The Ludus AI Agent examined my updated Unreal Engine 5.6 project and determined which Blueprints were broken and it gave me a systematic plan to fix them. I then asked Ludus AI (in Agent mode) to apply all the recommended fixes and test them for me. You can watch the 5-minute video below showing the Ludus AI agent in action:
In Agent mode, Ludus AI made all the fixes (without my help) and my RPG game project worked flawlessly using Unreal Engine 5.6. I was genuinely impressed! Below is the video I took of the fixed gameplay after Ludus AI did its Unreal Engine 5.6 Blueprint repair magic:
Back in 2022, it took me many hours to identify and fix all those Unreal 5 Upgrade errors that I was getting back then doing it all manually myself. The Ludus AI Blueprints beta agent did all the repair work for me in approximately 5 minutes.
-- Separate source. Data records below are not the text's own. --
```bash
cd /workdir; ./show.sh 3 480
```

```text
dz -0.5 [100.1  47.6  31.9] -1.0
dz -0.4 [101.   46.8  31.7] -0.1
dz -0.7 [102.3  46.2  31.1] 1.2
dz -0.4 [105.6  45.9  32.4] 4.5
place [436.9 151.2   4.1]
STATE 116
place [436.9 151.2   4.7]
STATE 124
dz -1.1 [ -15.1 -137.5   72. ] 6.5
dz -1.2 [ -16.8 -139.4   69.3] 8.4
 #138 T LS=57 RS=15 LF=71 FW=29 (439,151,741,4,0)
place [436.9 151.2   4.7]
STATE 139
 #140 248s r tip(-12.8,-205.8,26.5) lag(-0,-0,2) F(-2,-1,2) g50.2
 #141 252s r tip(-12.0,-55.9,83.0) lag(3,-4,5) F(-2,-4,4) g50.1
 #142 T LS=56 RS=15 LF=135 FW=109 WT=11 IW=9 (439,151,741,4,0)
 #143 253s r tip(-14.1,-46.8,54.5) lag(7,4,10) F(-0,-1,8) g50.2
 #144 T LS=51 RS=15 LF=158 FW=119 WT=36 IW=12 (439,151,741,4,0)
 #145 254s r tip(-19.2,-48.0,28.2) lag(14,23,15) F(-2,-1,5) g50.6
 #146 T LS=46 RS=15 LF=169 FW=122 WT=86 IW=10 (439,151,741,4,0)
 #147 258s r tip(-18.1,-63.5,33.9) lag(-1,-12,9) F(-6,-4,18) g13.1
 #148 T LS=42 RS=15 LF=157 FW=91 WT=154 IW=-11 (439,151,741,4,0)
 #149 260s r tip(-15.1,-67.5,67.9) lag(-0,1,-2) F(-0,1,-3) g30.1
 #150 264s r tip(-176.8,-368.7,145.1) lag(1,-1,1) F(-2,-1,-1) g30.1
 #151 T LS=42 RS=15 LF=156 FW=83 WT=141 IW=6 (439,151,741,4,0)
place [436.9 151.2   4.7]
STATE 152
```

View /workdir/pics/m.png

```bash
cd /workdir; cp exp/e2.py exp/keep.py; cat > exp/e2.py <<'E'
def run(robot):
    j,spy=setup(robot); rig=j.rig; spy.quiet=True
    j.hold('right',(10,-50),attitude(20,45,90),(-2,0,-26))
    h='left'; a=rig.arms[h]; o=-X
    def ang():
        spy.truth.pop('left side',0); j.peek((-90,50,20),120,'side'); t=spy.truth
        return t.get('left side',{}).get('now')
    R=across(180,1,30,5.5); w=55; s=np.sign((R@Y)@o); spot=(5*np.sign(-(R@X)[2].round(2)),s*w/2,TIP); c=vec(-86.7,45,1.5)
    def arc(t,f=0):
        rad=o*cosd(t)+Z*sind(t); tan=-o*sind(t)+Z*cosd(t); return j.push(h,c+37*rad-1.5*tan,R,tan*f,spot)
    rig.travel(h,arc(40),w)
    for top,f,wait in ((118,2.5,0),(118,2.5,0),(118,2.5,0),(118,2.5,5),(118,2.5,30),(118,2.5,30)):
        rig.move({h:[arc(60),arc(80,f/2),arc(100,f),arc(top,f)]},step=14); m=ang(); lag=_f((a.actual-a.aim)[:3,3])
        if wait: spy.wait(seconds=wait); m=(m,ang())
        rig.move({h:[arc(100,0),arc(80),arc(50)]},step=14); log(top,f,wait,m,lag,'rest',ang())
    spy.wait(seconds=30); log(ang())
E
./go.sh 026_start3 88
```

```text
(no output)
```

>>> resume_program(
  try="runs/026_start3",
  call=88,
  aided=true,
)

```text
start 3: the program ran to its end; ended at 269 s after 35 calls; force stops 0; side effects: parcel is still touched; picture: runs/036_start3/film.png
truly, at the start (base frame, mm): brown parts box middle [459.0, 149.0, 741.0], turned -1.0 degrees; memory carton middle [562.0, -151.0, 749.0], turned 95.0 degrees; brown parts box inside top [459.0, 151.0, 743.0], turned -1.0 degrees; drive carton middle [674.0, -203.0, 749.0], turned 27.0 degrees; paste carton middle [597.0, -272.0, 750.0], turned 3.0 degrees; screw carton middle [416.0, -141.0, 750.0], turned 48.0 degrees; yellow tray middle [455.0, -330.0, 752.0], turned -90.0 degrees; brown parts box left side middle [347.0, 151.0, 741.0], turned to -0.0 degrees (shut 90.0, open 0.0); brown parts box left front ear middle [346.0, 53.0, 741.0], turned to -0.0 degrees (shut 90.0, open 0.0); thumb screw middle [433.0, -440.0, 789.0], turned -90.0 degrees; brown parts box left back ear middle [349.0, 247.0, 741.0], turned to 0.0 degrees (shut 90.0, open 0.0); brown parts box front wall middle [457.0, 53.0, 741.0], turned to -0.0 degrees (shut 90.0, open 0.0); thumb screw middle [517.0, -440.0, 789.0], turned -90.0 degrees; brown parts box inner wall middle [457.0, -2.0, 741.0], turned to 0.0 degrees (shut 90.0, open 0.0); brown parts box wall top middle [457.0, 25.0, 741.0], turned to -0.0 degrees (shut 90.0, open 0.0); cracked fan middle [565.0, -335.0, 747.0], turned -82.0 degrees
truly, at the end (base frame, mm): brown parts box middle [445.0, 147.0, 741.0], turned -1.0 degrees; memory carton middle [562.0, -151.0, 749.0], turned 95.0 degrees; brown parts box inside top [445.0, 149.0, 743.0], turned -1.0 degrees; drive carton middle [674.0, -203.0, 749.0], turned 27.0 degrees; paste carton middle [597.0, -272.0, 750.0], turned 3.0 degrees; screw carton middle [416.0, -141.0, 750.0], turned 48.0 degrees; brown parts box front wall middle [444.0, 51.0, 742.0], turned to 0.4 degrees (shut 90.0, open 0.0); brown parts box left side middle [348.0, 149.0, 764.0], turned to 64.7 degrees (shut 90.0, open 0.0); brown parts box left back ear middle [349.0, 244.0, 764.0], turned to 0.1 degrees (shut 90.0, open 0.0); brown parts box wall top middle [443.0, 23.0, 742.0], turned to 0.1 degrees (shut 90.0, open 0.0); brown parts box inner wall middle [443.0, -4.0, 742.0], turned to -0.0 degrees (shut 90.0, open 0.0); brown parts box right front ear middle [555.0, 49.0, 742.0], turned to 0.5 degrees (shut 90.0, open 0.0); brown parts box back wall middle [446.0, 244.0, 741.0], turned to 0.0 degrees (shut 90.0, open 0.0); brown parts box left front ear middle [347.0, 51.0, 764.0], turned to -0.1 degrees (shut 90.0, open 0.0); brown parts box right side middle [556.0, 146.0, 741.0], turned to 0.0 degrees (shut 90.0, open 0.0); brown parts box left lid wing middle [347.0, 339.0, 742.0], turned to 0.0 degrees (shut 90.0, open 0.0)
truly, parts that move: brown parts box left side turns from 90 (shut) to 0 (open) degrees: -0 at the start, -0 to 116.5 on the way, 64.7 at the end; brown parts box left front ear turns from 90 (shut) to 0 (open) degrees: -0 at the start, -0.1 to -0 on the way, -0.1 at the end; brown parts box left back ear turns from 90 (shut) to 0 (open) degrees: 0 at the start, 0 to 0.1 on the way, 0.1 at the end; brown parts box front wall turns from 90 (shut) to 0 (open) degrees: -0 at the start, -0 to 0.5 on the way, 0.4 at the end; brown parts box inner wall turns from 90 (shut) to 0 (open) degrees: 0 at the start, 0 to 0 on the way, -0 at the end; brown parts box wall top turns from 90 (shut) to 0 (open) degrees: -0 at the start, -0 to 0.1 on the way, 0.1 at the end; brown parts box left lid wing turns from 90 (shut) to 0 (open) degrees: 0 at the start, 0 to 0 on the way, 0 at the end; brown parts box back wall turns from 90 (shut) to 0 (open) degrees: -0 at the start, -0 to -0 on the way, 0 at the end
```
I was so impressed by the Beta Ludus AI Agent Blueprints results; I personally purchased a subscription for the Ludus AI plugin for myself. They offer several tiers of pricing for Indies, Pros and Enterprise customers:

They also offer a Free 400 Credit per month subscription so you can take a look at their plugin.
They also sell additional credit packages just in case you burn through your credit allotment during a given month.

The Ludus AI Blueprints 0.6.0 beta agent support moved into “Open Beta” on July 29, 2025, so you can now try out their new AI Blueprint beta features yourself at https://ludusengine.com/ using a Ludus AI Pro 14 Day Free Evaluation Subscription.
I plan to give you another update on my Ludus AI Assisted Unreal Game Engine Blueprint testing in a future blog post.